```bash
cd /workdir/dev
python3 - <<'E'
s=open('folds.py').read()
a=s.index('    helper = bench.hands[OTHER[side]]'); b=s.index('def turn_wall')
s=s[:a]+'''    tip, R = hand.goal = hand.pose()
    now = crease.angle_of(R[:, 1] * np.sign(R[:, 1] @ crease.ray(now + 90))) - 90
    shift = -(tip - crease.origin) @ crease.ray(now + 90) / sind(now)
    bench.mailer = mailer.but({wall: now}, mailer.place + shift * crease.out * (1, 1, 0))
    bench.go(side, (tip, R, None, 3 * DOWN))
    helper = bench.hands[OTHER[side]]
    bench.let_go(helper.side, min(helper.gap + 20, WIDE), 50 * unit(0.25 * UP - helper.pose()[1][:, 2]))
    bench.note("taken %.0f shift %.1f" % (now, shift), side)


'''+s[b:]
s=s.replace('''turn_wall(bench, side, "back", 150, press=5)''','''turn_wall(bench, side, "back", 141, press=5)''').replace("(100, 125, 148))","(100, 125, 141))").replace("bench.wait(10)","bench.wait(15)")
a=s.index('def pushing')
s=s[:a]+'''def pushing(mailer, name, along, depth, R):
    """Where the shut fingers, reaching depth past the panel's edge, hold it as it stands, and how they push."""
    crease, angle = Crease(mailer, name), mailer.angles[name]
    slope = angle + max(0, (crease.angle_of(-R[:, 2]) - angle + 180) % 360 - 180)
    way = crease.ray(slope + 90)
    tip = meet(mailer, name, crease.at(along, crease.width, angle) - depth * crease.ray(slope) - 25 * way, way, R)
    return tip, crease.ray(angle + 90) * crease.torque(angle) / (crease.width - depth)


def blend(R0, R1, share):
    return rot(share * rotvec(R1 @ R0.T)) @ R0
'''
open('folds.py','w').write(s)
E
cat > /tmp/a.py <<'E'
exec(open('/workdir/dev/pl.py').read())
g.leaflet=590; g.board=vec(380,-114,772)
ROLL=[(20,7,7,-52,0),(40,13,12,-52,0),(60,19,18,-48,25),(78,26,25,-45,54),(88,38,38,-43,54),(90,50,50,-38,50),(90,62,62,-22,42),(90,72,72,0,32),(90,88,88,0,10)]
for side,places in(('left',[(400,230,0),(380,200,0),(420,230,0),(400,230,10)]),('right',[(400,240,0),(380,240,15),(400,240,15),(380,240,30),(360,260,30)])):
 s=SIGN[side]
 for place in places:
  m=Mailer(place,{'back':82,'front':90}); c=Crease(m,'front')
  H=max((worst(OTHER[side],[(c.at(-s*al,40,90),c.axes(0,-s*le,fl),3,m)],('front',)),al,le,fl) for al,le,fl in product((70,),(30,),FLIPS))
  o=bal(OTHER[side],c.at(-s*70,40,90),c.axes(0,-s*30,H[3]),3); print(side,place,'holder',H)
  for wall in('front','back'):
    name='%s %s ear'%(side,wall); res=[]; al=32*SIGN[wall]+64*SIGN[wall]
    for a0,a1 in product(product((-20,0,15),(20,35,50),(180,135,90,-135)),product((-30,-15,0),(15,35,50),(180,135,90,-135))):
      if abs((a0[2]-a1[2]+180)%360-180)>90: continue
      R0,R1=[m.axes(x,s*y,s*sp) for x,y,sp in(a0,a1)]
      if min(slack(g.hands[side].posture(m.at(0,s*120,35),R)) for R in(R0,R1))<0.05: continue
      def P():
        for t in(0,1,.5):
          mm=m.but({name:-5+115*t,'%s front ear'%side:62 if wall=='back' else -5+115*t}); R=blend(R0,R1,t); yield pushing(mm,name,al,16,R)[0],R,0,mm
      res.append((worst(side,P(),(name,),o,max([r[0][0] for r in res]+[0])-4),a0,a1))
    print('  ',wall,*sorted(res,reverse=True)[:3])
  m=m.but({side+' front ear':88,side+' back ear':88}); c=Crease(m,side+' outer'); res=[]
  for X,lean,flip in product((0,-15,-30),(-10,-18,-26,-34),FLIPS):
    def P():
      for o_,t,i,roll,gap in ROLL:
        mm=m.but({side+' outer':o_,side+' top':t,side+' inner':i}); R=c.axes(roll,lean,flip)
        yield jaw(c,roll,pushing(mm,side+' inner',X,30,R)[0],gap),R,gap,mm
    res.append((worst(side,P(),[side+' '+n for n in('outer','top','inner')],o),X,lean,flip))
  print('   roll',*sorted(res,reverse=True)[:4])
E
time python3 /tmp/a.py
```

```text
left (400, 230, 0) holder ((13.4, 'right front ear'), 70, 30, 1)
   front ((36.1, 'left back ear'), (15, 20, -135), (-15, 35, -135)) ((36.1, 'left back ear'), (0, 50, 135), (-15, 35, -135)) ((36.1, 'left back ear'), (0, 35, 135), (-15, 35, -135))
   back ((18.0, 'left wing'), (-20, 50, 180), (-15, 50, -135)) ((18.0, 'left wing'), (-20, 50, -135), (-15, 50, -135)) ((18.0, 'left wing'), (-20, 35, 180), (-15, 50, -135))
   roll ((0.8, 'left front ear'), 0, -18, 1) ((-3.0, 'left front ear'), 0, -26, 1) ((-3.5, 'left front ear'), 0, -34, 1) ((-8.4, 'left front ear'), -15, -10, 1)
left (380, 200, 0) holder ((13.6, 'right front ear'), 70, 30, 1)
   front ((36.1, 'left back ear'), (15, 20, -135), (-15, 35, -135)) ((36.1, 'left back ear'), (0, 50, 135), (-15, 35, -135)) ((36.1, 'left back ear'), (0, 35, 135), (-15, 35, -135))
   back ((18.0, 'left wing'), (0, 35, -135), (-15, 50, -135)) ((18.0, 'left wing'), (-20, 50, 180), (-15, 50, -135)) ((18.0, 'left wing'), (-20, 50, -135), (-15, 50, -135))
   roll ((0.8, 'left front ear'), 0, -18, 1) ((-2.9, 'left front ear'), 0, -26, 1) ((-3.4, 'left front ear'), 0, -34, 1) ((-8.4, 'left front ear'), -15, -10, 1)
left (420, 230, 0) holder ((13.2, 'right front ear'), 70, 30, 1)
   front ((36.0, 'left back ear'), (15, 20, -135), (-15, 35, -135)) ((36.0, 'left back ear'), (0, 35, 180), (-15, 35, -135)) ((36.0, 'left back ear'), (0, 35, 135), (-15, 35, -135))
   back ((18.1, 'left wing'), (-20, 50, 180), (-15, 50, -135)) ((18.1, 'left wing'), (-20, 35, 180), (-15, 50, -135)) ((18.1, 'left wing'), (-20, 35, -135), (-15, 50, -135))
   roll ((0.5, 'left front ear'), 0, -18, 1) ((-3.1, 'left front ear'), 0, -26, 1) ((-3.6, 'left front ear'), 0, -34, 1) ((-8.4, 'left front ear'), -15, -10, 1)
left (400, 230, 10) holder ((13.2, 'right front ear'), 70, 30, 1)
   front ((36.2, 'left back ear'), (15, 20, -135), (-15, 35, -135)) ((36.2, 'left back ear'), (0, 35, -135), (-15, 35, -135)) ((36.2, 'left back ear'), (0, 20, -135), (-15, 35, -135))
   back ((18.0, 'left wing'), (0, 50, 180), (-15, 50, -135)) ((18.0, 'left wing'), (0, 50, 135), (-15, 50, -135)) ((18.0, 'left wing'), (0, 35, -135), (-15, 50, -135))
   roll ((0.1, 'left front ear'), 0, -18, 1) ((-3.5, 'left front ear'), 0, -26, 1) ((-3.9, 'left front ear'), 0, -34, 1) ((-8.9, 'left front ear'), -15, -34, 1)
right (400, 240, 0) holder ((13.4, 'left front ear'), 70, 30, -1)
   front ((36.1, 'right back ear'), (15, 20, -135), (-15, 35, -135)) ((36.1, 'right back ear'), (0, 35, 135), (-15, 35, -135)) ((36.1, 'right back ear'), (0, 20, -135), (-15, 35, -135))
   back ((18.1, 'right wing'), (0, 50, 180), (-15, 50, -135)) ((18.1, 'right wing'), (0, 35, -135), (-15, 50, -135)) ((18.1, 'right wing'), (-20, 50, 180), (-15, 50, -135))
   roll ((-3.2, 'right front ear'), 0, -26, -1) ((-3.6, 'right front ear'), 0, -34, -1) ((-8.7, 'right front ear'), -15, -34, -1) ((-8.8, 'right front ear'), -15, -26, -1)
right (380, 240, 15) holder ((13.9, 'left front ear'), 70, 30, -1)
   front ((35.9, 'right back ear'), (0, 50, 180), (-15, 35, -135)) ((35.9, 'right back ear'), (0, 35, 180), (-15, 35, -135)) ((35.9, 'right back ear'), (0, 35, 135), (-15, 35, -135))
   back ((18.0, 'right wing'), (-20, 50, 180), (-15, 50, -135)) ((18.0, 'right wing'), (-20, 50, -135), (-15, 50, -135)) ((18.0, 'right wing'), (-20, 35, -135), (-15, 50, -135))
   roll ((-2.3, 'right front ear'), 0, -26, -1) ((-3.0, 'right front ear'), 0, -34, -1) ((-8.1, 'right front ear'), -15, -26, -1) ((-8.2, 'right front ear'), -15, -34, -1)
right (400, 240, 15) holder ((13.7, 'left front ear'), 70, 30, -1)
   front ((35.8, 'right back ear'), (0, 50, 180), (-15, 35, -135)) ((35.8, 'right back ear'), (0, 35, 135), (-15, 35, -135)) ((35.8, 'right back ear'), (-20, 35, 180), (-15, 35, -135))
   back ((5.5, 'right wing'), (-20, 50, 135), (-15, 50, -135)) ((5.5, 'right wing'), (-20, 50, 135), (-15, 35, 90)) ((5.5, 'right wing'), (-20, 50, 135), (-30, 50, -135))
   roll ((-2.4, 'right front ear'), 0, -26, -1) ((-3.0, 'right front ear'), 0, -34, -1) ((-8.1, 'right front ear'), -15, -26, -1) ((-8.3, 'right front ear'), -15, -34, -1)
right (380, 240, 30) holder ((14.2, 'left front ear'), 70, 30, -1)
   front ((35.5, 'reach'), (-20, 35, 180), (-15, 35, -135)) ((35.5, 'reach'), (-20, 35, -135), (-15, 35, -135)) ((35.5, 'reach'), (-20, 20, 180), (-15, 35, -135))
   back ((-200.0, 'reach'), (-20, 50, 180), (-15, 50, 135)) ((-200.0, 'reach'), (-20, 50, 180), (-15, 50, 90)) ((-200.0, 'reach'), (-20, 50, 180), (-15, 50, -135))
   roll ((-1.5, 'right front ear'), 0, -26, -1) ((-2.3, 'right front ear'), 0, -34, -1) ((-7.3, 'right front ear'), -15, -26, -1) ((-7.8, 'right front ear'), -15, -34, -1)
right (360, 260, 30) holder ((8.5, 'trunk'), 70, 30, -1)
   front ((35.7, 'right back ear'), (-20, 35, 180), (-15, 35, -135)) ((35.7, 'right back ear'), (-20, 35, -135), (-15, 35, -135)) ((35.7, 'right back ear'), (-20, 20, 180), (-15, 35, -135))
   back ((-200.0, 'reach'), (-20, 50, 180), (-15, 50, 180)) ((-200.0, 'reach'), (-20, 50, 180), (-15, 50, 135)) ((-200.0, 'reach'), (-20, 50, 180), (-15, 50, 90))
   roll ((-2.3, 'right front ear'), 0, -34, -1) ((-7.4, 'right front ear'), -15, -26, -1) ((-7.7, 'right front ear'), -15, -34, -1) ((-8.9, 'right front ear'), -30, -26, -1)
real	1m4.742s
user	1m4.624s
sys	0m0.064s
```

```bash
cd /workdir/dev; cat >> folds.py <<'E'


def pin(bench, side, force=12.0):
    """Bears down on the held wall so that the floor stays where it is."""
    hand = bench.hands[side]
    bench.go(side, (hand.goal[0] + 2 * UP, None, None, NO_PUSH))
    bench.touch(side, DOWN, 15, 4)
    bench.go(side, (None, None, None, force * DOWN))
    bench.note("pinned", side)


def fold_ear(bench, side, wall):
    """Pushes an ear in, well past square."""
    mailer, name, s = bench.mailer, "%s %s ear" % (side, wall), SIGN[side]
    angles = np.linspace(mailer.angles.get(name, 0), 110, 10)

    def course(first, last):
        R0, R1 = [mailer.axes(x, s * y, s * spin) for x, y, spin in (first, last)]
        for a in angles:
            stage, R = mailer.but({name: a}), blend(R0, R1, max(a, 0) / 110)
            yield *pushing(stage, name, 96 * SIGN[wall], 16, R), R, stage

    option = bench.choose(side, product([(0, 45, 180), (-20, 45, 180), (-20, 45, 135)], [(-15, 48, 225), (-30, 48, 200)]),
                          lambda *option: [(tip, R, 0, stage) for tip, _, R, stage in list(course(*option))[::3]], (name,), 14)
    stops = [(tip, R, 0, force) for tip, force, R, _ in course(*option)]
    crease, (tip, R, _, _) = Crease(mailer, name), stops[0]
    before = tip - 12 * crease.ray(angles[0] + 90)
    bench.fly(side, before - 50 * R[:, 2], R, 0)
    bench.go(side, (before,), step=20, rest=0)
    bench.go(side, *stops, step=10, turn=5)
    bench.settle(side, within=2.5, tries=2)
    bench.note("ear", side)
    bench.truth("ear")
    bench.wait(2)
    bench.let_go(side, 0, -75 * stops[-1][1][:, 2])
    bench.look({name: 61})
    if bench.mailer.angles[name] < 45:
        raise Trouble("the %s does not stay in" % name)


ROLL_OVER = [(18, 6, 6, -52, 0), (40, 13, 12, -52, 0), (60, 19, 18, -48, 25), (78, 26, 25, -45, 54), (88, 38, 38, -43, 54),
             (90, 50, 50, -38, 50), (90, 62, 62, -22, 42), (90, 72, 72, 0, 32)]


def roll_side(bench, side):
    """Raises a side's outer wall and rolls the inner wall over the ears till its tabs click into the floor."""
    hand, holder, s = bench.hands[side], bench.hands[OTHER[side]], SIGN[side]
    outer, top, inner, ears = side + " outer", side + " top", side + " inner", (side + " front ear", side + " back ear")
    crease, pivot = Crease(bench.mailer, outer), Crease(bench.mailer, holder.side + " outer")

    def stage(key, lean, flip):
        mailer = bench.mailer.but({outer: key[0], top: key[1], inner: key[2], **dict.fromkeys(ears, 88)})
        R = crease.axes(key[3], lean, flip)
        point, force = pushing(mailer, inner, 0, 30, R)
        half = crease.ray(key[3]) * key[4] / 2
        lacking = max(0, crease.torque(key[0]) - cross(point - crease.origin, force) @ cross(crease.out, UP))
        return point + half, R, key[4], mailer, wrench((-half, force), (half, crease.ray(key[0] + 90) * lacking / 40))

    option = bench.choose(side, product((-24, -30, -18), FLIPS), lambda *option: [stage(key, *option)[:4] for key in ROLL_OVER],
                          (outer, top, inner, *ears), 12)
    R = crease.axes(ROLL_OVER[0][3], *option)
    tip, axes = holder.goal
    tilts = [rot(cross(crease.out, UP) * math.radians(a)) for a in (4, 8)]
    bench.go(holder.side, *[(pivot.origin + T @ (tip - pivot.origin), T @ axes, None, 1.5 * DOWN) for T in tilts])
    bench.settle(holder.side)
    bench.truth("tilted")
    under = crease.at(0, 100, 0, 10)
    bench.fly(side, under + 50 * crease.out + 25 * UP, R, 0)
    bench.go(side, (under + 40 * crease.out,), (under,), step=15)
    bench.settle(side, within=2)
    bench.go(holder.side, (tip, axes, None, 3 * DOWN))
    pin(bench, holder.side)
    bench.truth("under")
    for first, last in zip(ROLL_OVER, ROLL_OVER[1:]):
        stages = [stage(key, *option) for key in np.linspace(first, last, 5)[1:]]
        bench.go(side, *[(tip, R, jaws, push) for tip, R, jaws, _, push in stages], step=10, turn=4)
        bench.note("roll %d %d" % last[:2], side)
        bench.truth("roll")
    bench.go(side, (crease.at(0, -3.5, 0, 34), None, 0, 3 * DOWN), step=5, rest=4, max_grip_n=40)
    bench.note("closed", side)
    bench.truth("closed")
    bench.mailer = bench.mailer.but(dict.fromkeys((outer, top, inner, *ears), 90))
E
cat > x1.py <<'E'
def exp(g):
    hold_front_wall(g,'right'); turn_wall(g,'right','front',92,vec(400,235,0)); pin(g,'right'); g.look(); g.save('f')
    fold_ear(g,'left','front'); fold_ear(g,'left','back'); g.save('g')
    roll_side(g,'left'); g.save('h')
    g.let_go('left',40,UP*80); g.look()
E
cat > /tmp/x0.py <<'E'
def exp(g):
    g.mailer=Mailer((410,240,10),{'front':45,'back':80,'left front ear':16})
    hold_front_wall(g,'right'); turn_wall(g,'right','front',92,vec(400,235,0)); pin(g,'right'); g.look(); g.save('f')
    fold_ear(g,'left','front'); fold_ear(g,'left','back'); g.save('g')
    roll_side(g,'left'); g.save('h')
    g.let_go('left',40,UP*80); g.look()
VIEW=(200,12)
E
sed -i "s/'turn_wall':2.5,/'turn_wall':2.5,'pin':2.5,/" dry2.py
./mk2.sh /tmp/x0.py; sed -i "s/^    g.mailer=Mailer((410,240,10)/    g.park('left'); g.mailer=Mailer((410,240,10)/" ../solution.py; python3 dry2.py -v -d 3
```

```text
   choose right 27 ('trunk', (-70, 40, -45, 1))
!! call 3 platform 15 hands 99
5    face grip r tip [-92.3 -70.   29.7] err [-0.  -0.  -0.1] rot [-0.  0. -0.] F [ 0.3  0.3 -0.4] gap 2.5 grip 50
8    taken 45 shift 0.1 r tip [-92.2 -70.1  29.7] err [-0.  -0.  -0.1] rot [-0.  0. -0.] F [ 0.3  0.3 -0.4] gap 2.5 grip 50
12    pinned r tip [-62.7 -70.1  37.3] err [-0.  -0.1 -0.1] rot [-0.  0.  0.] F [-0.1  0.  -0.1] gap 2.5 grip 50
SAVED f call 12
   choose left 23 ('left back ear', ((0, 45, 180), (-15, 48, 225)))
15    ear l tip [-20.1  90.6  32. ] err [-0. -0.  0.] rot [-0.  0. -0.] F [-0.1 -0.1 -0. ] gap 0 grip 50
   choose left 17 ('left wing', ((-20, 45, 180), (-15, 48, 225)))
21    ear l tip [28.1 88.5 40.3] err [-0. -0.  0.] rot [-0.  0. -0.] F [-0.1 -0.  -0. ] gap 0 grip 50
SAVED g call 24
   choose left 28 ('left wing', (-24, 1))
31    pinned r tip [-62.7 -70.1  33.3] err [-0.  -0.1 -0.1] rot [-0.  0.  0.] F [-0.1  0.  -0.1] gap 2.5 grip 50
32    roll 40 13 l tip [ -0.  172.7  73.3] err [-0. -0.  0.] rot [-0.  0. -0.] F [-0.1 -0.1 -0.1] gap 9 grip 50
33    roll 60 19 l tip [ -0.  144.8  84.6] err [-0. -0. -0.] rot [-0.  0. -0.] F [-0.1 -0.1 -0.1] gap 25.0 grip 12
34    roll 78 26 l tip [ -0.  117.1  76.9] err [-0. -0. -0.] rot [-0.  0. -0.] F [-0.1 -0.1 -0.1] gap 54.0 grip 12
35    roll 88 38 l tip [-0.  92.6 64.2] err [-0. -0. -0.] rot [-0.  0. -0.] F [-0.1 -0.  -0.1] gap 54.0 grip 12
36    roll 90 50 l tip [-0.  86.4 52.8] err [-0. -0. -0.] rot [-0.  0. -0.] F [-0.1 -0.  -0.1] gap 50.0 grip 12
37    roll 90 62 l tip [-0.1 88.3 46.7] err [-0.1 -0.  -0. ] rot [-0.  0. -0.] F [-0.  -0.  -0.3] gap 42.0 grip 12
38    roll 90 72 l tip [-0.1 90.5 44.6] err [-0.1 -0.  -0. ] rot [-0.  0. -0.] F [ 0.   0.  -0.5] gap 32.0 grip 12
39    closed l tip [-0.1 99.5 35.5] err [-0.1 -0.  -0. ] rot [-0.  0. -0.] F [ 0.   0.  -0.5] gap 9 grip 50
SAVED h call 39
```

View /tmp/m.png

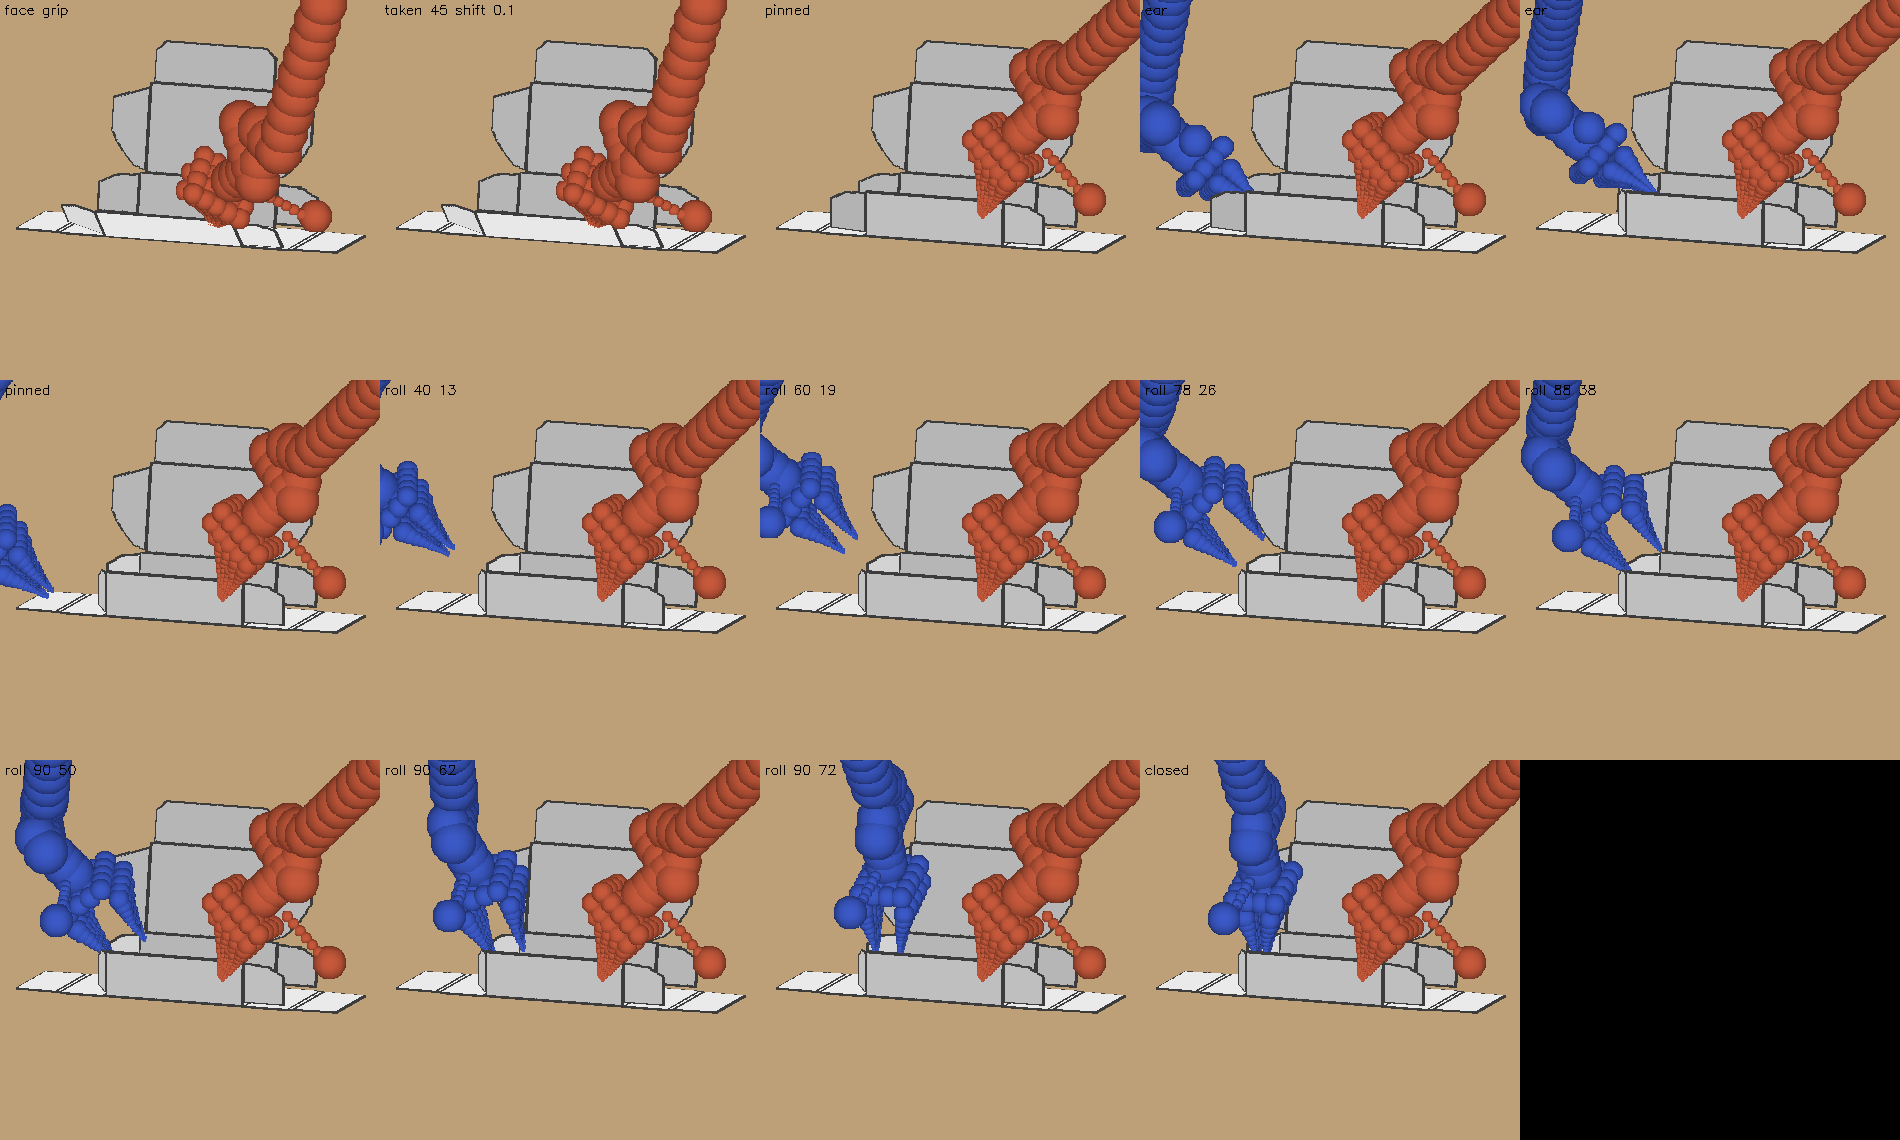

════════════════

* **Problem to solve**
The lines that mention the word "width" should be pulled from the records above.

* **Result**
    tip = meet(mailer, name, crease.at(along, crease.width, angle) - depth * crease.ray(slope) - 25 * way, way, R)
    return tip, crease.ray(angle + 90) * crease.torque(angle) / (crease.width - depth)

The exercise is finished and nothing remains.